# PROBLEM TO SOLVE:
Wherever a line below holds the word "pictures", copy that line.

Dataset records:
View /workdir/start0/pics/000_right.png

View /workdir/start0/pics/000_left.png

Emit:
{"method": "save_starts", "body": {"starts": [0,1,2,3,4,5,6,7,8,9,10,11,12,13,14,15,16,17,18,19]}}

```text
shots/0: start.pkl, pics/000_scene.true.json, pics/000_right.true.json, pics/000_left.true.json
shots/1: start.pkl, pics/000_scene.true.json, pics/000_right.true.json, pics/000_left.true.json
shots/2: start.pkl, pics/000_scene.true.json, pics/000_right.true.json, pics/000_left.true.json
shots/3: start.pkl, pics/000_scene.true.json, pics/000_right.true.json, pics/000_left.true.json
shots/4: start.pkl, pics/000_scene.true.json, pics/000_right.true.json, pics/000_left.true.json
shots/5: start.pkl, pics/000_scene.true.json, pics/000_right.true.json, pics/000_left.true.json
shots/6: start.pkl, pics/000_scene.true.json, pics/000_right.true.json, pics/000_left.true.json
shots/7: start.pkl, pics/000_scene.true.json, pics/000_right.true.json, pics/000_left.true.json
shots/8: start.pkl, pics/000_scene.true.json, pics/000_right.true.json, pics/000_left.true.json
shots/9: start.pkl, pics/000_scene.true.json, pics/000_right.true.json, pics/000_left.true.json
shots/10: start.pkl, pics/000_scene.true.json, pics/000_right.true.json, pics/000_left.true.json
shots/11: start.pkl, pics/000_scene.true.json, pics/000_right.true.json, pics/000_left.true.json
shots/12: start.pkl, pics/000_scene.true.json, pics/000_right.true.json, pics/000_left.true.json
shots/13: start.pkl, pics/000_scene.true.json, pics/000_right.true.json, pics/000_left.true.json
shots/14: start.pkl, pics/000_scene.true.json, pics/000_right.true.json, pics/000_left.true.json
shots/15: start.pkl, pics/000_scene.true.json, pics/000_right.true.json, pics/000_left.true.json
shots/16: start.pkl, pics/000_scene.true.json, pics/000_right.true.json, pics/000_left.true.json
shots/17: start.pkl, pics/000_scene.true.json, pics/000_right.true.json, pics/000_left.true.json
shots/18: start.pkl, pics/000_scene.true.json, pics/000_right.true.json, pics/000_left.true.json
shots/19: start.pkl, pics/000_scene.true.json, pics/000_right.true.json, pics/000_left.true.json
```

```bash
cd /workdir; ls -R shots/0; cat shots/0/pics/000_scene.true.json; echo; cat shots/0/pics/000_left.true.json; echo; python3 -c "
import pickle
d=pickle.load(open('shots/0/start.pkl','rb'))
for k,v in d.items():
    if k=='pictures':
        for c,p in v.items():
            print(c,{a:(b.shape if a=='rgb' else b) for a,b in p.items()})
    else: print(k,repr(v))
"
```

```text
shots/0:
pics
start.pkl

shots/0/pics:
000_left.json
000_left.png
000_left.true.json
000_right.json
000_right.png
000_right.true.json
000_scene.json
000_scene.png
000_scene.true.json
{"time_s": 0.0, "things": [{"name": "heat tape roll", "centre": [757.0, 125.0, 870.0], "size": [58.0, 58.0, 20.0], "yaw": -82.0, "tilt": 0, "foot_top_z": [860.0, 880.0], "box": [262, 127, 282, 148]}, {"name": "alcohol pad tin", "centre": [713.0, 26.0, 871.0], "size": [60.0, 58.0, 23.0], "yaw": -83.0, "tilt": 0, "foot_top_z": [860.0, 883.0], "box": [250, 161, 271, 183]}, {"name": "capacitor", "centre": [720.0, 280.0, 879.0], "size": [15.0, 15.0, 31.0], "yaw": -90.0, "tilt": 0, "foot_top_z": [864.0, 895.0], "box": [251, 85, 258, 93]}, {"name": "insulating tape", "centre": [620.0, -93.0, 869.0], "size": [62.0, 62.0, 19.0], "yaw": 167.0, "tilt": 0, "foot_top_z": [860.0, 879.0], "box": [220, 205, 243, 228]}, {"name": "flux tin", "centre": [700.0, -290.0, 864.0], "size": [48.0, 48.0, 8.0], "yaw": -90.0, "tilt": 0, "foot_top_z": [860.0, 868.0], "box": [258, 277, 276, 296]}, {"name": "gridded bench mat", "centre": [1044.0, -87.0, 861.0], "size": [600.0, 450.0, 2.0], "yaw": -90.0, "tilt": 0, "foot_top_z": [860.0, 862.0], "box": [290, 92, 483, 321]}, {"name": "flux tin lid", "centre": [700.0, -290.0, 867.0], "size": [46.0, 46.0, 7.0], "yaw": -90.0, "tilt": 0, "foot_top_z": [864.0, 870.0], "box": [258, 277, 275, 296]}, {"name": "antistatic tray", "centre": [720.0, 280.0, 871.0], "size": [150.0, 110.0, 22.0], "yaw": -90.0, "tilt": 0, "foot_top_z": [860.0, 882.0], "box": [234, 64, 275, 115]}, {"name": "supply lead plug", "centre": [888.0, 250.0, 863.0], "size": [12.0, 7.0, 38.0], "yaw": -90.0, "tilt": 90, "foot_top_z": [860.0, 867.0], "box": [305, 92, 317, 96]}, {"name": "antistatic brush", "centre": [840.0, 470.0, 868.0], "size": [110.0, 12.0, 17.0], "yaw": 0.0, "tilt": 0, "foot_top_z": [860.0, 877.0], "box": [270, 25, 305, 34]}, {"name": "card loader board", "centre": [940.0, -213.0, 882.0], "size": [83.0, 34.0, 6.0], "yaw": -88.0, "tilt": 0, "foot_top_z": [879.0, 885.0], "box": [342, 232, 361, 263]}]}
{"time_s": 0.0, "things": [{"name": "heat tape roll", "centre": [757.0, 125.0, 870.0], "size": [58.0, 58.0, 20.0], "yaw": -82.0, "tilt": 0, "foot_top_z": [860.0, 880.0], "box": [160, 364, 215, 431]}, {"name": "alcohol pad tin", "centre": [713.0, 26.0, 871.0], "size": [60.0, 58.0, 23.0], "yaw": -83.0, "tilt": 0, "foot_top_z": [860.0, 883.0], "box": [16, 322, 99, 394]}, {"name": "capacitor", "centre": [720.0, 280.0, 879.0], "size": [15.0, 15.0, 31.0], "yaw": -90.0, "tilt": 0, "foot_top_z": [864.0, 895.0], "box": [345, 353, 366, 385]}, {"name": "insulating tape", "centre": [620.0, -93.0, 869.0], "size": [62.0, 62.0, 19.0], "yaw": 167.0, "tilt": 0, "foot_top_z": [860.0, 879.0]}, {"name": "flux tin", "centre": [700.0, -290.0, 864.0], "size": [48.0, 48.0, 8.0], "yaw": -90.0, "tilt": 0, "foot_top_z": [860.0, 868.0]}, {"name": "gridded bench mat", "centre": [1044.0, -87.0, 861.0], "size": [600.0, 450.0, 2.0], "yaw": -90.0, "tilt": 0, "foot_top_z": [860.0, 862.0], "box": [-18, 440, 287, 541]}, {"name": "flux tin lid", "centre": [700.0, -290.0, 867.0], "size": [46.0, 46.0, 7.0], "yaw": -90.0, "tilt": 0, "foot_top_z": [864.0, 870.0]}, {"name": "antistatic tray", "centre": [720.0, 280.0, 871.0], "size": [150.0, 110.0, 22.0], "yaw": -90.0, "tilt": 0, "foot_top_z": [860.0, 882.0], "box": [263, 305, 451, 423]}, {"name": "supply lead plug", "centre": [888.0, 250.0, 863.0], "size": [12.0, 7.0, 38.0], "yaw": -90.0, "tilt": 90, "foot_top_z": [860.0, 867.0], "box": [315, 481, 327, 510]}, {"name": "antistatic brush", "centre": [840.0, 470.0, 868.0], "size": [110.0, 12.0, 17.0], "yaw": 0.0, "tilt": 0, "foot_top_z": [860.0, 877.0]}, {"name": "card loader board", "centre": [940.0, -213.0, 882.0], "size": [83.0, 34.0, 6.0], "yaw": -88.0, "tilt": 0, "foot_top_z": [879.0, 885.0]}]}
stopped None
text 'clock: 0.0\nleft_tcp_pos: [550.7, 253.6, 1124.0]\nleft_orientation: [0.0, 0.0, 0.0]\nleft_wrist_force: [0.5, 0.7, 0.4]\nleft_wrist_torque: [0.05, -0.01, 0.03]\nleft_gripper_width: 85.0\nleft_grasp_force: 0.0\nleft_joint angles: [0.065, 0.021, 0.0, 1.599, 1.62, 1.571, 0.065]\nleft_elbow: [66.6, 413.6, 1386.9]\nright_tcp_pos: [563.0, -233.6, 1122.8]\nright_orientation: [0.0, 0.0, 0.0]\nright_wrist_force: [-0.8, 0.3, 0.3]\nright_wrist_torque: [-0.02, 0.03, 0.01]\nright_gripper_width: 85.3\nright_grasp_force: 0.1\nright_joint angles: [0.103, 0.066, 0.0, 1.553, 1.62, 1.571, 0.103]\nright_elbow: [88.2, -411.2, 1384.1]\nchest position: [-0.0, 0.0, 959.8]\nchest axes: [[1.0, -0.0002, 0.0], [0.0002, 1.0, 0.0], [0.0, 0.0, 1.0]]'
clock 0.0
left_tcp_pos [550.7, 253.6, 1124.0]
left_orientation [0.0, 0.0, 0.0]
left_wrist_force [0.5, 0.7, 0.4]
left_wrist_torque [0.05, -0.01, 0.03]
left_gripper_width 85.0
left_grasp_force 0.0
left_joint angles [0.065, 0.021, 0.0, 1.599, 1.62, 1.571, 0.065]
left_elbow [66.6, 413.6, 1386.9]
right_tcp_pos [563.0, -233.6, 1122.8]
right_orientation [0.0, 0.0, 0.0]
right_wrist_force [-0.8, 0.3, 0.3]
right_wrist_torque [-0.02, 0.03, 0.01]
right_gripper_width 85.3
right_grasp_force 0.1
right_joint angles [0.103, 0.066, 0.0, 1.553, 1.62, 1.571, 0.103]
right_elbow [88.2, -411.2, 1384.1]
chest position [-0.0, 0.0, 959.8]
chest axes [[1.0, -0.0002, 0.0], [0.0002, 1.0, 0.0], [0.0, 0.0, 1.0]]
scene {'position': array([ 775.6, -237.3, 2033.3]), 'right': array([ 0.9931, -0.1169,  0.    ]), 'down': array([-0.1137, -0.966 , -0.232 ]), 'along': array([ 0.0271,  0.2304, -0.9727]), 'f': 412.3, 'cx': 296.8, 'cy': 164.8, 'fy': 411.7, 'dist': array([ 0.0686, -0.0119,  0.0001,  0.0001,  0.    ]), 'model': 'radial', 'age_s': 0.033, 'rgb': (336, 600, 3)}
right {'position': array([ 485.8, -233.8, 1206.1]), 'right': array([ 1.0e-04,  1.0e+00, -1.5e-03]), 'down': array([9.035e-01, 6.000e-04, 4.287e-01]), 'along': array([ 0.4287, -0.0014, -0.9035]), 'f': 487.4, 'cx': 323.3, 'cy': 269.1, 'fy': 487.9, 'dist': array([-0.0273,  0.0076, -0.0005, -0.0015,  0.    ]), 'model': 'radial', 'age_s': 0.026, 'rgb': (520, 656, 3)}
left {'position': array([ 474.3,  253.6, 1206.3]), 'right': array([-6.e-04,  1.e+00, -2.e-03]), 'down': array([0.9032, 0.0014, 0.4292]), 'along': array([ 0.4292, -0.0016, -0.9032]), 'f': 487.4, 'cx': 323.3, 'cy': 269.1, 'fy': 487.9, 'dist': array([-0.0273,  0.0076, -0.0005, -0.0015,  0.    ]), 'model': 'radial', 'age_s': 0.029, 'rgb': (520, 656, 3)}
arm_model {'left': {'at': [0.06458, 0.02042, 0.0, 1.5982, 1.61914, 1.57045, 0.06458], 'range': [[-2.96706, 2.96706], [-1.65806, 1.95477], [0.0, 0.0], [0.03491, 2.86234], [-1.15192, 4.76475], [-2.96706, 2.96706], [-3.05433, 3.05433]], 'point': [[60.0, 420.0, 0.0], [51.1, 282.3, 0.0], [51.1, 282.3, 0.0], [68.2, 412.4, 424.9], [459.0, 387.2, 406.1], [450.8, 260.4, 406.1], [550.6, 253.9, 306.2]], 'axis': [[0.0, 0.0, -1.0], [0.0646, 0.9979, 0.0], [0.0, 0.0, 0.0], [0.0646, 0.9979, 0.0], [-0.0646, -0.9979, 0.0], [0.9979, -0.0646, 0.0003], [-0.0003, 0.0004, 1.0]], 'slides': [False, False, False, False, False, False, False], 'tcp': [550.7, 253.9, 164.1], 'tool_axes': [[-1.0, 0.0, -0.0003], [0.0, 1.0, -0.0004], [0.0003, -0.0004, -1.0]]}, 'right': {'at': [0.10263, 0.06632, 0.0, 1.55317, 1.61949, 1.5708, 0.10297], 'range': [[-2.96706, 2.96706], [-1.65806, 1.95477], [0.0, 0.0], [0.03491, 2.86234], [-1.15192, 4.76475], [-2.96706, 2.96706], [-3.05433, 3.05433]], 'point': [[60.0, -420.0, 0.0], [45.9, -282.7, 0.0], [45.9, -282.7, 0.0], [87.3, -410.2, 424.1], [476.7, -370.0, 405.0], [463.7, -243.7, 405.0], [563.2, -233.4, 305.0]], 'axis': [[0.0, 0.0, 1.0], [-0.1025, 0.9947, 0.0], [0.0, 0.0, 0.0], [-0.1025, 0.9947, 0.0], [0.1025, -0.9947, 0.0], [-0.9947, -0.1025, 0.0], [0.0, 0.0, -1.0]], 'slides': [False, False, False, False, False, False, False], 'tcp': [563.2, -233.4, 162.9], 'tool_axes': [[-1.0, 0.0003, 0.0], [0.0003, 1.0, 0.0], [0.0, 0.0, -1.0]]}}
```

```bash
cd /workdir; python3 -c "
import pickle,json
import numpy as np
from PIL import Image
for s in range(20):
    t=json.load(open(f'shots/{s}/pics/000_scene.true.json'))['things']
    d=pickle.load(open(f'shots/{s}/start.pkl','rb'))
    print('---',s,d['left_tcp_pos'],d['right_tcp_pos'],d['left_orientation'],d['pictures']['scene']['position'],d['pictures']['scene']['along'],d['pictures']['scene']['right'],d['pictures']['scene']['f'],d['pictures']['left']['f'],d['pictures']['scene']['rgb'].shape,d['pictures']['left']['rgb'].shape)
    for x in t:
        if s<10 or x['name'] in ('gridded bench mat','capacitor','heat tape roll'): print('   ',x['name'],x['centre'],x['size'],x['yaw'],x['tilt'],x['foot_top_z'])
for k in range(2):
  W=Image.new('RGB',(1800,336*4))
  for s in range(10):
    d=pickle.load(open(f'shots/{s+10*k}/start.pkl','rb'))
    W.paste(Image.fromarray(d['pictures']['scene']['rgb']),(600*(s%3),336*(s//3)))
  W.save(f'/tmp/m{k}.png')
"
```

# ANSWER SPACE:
    if k=='pictures':
    print('---',s,d['left_tcp_pos'],d['right_tcp_pos'],d['left_orientation'],d['pictures']['scene']['position'],d['pictures']['scene']['along'],d['pictures']['scene']['right'],d['pictures']['scene']['f'],d['pictures']['left']['f'],d['pictures']['scene']['rgb'].shape,d['pictures']['left']['rgb'].shape)
    W.paste(Image.fromarray(d['pictures']['scene']['rgb']),(600*(s%3),336*(s//3)))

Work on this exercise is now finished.